In diesem Jahr hatte sich Margarethe Silbergerin vor dem Gericht der Herren von Neuneck
zu verantworten. Die Urfehde272, die uns darüber berichtet, stammt vom 26. Mai 1519. An
diesem Tage war Hans Oswald der entscheidende Gerichtsherr. Seine Brüder befanden sich im
landesherrlichen Dienst und waren außerhalb der Herrschaft Glatt.

Margarethe Silbergerin stand in diesen Tagen nicht das erste Mal vor dem Gericht der
Herren von Neuneck zu Glatt. ... Alls Ich wyland unnd vor erstlichen Zyten Den Edeln und
vesten Jungkhern Renharten, Wildhannsen und Hans Oswalten von Nunegk all dryen
gebrüdem und Jungkher Hainrichen von Nunegk Ihrem Vetter, Mynen gnedigen Jungkhern
In Ir Herlichkait gebiett Zwing unnd penn on Ir vergünnen und verwilligen Myn leben lang
Nymermer Zukomen, verpflicht und versprochen gewest, unnd mich demnach übersehen und
sollichs laider verbrochen hob, darumb ich wolverschulter Sachen und an mynem lyb straffwürdig
, wa mir hier In gnad nit bewesen were, In obbestimmter dryer gebrüder von Nunegk Zu
glatt gefencknus komen...

Wir wissen recht wenig von dieser Frau, doch lassen sich auf Grund der angedeuteten
Vorkommnisse einige Hypothesen rechtfertigen. Margarethe stand wegen Bruchs einer
Urfehde vor den Herren von Neuneck, welche sie vor »erstlichen Zyten«, also vor wenigen
Wochen, geschworen hatte. Sie war zuvor also unangenehm aufgefallen. Unangenehm fiel
man auf, wenn man die kirchlichen und religiösen Gebräuche und Pflichten nicht wahrnahm,
wenn man zur falschen Zeit lärmend auffiel, oder wenn man als Durchreisender fremde
Eigentumsrechte mißachtete oder durch Unehrlichkeit auffiel. Sicher ist, daß Margarethe der
Einwohnerschaft von Glatt wenig Positives bieten konnte. Weshalb war sie nach Glatt
gekommen? Hatte sie ein für die damalige Zeit »seriöses« Handelsgeschäft geführt? Träfe dies
zu, so wäre ein Jahrmarktsbesuch die rechte Gelegenheit.
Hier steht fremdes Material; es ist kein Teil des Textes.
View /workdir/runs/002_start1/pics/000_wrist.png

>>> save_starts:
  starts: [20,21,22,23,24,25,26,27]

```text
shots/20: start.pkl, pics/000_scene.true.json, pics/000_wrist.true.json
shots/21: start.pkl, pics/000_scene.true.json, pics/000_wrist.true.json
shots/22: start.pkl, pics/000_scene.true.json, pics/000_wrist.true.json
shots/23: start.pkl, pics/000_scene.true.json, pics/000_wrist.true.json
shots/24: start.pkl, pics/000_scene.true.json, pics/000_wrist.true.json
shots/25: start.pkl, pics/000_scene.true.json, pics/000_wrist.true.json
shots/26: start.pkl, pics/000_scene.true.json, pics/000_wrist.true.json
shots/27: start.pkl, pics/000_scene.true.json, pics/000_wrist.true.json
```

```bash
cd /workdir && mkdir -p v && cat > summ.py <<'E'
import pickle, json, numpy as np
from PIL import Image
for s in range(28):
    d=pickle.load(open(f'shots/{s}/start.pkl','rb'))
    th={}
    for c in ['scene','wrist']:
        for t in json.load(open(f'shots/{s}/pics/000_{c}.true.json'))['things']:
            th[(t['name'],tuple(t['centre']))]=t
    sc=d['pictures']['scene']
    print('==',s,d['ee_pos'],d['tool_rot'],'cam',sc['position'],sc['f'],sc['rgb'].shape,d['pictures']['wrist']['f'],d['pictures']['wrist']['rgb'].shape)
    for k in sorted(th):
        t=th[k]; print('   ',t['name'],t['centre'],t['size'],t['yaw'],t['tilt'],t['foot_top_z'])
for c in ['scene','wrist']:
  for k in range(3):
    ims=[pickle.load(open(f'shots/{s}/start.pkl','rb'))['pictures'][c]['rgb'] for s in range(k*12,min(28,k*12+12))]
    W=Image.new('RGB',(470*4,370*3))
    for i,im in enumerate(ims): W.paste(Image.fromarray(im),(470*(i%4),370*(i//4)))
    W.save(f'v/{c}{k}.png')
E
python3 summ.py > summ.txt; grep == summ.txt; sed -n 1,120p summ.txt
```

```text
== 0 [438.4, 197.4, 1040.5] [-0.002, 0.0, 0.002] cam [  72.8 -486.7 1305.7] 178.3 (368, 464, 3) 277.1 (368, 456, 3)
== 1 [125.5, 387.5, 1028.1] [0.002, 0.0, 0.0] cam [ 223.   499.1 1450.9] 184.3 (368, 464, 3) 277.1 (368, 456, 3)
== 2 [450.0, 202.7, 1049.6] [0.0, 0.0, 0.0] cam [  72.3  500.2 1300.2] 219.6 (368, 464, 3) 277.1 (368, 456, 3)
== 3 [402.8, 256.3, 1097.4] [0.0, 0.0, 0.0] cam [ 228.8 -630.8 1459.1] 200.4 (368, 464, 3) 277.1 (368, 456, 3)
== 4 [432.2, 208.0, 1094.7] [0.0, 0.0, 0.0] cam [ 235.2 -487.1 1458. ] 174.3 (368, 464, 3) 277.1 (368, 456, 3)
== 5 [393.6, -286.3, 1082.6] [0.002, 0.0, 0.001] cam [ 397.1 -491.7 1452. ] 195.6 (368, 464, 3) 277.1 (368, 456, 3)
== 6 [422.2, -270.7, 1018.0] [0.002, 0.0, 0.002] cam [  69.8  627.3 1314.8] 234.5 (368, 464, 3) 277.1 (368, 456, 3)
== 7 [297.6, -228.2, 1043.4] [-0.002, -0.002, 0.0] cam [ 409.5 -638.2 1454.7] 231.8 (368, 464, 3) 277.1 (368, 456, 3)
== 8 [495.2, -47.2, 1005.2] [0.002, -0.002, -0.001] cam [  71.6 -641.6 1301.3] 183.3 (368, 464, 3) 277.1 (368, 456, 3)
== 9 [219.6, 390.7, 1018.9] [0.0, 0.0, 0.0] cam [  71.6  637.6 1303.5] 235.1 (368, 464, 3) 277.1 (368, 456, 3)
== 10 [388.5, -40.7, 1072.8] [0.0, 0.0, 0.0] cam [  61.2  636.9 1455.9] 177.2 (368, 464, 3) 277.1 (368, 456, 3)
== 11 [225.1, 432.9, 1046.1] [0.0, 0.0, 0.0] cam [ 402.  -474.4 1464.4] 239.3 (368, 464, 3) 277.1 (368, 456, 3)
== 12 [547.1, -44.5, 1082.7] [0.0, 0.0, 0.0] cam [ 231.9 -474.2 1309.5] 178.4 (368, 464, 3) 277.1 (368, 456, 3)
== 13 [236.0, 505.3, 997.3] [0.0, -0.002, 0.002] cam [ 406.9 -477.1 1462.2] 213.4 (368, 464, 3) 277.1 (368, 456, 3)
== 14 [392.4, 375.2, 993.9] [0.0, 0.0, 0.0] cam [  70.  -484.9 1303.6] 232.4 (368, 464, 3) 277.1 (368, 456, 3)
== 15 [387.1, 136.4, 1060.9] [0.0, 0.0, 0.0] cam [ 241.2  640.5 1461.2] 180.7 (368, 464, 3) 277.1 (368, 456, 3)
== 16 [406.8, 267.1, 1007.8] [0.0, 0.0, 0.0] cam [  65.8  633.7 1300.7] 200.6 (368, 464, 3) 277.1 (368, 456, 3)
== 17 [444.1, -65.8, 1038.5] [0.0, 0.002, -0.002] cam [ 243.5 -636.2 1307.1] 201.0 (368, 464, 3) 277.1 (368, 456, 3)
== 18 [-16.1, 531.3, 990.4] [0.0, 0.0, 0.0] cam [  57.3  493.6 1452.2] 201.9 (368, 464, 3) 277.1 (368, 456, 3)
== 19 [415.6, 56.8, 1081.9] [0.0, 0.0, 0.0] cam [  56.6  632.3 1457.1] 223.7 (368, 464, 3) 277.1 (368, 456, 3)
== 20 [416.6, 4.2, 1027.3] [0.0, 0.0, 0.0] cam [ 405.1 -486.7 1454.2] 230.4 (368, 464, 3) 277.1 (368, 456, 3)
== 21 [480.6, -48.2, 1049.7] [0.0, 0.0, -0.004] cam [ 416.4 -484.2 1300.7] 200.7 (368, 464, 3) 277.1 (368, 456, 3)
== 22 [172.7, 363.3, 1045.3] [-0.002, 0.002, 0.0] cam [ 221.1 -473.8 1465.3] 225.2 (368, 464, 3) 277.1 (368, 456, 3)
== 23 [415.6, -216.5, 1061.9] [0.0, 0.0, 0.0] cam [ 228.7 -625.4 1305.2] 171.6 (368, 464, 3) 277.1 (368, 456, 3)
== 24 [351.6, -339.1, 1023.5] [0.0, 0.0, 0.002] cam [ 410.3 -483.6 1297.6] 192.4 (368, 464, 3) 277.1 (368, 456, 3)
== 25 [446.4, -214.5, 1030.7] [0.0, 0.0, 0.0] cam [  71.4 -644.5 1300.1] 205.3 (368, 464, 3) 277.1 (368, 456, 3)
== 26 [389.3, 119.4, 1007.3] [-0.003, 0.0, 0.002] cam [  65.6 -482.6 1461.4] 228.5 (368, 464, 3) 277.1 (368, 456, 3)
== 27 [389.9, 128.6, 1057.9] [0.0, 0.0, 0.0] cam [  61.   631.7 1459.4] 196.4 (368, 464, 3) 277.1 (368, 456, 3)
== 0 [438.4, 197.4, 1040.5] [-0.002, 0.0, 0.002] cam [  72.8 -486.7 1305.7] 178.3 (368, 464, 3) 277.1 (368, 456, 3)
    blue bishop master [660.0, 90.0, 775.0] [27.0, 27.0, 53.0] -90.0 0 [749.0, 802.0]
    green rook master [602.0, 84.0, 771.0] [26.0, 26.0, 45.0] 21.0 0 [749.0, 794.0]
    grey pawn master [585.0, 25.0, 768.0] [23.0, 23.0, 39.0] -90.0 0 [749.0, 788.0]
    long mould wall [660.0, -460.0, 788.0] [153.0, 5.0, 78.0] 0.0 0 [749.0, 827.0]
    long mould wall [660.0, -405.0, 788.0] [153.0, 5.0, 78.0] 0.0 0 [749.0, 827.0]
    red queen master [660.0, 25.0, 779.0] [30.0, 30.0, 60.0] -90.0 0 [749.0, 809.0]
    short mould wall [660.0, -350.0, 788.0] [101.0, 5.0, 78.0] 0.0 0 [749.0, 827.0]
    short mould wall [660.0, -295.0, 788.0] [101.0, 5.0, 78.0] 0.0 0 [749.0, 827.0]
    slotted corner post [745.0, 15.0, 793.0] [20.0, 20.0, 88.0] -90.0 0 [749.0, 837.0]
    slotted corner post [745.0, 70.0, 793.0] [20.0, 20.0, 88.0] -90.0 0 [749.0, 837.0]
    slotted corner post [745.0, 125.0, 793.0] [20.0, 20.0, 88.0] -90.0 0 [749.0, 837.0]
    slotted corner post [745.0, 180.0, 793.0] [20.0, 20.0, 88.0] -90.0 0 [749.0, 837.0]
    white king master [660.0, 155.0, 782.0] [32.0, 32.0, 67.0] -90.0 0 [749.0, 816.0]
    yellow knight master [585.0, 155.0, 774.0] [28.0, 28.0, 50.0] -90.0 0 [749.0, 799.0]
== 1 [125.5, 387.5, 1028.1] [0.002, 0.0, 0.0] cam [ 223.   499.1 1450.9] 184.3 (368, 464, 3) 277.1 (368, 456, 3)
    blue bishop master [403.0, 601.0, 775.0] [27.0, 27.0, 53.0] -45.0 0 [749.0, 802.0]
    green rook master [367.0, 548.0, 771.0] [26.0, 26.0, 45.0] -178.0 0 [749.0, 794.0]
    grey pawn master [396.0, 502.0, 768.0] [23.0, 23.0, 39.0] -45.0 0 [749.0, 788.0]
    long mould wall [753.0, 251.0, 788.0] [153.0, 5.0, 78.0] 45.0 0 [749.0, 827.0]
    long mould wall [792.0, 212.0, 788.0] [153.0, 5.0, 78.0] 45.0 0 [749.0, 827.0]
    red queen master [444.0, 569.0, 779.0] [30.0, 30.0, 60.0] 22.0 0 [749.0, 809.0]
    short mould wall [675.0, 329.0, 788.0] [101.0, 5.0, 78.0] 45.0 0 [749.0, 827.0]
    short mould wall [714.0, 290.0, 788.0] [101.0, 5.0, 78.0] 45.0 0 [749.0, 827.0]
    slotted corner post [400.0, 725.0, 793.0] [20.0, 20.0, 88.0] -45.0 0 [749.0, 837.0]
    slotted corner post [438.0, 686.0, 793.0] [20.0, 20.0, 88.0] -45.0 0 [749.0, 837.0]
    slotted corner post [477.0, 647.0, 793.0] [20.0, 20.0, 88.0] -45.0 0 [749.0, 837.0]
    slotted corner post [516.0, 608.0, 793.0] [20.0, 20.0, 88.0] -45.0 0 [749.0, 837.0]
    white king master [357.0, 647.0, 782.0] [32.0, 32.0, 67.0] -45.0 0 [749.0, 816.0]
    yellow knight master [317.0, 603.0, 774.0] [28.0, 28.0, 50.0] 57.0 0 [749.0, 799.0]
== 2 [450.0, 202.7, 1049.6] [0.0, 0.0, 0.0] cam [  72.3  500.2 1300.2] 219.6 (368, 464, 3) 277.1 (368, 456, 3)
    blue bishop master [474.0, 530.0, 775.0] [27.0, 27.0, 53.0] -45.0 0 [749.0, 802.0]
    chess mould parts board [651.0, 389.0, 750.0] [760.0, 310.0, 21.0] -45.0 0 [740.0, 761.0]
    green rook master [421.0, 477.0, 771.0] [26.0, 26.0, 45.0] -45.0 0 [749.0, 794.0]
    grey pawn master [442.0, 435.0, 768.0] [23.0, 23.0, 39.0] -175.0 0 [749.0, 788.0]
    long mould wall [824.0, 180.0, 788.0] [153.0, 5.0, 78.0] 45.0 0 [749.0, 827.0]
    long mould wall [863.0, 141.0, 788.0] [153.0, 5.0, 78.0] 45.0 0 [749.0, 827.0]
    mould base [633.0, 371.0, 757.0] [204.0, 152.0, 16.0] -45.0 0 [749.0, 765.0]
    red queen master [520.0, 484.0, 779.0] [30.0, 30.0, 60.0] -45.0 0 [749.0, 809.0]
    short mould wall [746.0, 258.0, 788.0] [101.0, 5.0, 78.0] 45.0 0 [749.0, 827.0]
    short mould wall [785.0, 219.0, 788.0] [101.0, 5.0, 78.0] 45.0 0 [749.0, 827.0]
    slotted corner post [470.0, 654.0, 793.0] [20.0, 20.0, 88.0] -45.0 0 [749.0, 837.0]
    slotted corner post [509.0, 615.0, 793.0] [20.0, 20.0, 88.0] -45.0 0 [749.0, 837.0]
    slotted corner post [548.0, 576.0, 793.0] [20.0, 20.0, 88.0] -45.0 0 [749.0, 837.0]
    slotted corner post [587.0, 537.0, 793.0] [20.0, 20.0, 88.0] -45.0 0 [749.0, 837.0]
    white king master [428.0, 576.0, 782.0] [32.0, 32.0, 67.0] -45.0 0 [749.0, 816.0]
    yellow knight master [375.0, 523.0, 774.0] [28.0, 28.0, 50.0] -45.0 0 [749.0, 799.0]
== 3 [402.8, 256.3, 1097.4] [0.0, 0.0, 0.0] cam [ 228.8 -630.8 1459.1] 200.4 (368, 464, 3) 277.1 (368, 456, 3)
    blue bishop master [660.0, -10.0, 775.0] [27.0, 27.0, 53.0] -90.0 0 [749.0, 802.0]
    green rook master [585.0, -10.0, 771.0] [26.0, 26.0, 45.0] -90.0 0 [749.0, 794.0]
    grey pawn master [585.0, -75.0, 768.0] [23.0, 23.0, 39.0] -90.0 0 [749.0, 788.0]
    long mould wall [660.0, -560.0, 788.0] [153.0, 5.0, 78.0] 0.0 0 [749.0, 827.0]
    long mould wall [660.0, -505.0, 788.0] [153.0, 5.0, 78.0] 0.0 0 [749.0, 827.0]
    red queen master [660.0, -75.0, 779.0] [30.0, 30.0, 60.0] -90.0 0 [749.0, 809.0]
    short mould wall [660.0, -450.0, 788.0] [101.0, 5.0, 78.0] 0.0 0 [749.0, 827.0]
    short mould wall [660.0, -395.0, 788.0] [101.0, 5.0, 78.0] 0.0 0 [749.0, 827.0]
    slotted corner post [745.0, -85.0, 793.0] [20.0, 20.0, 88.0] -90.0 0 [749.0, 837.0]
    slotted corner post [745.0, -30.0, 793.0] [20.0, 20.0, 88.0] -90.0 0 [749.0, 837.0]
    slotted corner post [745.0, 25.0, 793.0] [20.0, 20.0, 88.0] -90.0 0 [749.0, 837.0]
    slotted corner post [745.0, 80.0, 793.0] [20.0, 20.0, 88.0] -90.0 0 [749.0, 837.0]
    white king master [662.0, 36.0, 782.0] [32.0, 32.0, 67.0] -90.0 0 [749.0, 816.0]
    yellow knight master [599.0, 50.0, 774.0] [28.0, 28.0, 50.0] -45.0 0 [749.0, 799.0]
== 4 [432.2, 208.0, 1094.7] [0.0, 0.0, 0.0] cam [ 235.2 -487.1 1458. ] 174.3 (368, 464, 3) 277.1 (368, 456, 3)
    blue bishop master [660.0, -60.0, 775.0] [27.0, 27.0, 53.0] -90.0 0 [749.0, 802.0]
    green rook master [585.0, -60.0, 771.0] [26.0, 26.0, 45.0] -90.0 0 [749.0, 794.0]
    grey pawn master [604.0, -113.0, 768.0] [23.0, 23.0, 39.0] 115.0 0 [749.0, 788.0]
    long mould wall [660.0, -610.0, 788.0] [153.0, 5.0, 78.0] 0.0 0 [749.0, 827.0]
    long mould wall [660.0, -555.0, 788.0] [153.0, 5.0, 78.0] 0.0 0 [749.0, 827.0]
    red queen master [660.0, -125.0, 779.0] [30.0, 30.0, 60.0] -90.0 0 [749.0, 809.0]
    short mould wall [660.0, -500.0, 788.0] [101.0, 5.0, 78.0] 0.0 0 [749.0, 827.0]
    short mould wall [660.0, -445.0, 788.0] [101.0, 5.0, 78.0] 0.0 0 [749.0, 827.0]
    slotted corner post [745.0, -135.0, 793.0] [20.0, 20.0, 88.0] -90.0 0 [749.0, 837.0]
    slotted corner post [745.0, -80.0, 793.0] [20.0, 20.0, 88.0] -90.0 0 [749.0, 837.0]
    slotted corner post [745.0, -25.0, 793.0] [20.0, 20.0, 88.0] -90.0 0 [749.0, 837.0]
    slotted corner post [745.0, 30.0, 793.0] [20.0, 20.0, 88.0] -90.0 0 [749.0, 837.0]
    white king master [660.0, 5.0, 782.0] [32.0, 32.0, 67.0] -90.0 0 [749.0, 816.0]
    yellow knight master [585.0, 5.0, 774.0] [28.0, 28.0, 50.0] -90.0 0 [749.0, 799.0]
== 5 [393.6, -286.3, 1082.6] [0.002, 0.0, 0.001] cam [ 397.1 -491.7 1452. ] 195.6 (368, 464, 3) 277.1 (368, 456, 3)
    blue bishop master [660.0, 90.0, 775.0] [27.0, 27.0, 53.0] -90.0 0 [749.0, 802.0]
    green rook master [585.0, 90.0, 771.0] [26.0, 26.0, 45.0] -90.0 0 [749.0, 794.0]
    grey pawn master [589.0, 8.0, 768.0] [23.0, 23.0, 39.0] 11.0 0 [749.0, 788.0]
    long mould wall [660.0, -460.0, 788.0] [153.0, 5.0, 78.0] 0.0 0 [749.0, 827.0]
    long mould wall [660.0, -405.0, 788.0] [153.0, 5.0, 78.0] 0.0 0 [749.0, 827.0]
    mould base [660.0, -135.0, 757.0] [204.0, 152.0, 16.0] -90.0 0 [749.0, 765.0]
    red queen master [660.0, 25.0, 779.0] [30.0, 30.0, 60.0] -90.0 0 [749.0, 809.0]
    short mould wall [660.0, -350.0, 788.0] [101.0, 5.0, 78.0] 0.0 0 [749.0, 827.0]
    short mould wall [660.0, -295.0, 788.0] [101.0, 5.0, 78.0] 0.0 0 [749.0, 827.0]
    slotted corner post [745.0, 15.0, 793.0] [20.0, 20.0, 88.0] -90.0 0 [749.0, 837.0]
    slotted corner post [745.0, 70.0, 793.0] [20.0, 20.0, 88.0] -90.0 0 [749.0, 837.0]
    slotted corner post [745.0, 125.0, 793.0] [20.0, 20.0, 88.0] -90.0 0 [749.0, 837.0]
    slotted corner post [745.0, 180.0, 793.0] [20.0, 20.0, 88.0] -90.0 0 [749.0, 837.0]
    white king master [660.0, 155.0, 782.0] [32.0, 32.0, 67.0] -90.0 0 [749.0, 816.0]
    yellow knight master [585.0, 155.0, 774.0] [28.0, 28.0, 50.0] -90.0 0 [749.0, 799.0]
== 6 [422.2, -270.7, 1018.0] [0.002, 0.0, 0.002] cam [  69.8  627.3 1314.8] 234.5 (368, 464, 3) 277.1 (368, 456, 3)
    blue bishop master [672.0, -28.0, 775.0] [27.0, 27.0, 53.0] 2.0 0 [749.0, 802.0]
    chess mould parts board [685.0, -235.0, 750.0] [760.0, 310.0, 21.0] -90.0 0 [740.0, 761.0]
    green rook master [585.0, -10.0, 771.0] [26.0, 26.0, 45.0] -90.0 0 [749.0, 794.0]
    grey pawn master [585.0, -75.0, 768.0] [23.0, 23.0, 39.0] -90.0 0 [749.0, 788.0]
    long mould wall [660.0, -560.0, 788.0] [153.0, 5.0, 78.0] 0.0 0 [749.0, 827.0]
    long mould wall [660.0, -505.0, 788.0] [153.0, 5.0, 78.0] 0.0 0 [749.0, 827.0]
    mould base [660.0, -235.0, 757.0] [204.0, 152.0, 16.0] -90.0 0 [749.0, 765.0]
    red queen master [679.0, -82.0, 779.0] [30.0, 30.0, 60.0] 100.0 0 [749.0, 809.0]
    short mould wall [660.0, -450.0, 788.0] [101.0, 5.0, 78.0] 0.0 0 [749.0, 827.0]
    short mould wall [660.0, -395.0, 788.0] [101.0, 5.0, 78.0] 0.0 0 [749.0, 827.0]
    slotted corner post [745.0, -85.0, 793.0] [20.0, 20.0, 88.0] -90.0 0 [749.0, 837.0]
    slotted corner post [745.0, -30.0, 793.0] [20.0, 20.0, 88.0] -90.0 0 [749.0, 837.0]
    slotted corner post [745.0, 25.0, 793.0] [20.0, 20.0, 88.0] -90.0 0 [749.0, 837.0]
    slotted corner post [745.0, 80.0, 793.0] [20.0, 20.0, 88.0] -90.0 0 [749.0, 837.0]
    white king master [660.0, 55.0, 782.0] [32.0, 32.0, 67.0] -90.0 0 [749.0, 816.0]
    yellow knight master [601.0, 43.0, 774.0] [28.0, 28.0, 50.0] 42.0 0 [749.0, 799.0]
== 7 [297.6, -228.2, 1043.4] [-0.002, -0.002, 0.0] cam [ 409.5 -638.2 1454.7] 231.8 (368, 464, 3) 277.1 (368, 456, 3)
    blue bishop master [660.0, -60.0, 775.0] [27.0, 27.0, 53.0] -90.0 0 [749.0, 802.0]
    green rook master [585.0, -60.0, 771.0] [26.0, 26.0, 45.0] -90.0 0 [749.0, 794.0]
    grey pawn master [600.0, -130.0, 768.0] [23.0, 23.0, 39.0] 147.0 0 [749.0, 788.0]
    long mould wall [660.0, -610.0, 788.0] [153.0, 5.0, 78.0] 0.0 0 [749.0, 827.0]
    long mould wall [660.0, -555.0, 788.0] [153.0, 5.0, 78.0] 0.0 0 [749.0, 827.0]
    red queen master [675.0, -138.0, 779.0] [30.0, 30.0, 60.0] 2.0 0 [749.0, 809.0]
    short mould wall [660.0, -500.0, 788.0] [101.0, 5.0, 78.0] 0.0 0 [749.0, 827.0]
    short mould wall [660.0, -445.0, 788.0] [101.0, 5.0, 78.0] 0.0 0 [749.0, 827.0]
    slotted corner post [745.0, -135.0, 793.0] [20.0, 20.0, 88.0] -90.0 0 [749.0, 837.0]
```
Mit dieser Möglichkeit hat es jedoch
seine Schwierigkeiten. Denn das Privileg Kaiser Karls273 auf Abhaltung eines solchen Marktes
hatte er erst 1521 erteilt. War in der Herrschaft Glatt diese Möglichkeit noch nicht gegeben, so
verfügten doch die Städte Sulz und Horb über das Marktprivileg: Am 26. Oktober 1284
verlieh der Stadt Sulz König Rudolf im Lager vor Waldeck die nämlichen Freiheiten, welche
Freiburg i. Br. hatte, nebst dem Rechte, jeden Donnerstag einen Wochenmarkt zu halten274.
Horb, das im 13. Jahrhundert Knotenpunkt für Verkehr, Handel und Gewerbe wurde, erhielt
damals Stadtrechte und 1277 wurde erstmals ein Markt erwähnt275. In der Herrschaft
Wehrstein, so zu Empfingen, durfte seit dem 10. November 1406 durch das Privileg König
Ruprechts276 jeweils Montags ein Wochenmarkt abgehalten werden. Im Mai 1519 wären diese
Markttage auf den 2./9./16./23./ und 30. Tag gefallen277. Will man die oben erwähnte Frage
bezüglich eines Handelsgeschäfts der Silbergerin weiter untersuchen, so stößt der Forscher in
das Feld des spätmittelalterlichen Sozialgefüges vor. Die gesellschaftliche Stellung der Frau
damals war so viel anders als heute, so daß wir die wirtschaftliche und rechtliche Unabhängigkeit
der damaligen Frauen nur bedingt und je nach Stadt unterschiedlich, annehmen dürfen278.
In unserem Fall wird man eher davon ausgehen können, daß Margarethe Silbergerin vielleicht
nicht als Landstreicherin, aber als Kräuterfrau unterwegs gewesen war. Es könnte nun
durchaus so gewesen sein, daß Margarethe den Wochenmarkt in Empfingen besuchen wollte
und dabei das neuneckische Gebiet betreten hatte und gesehen worden war.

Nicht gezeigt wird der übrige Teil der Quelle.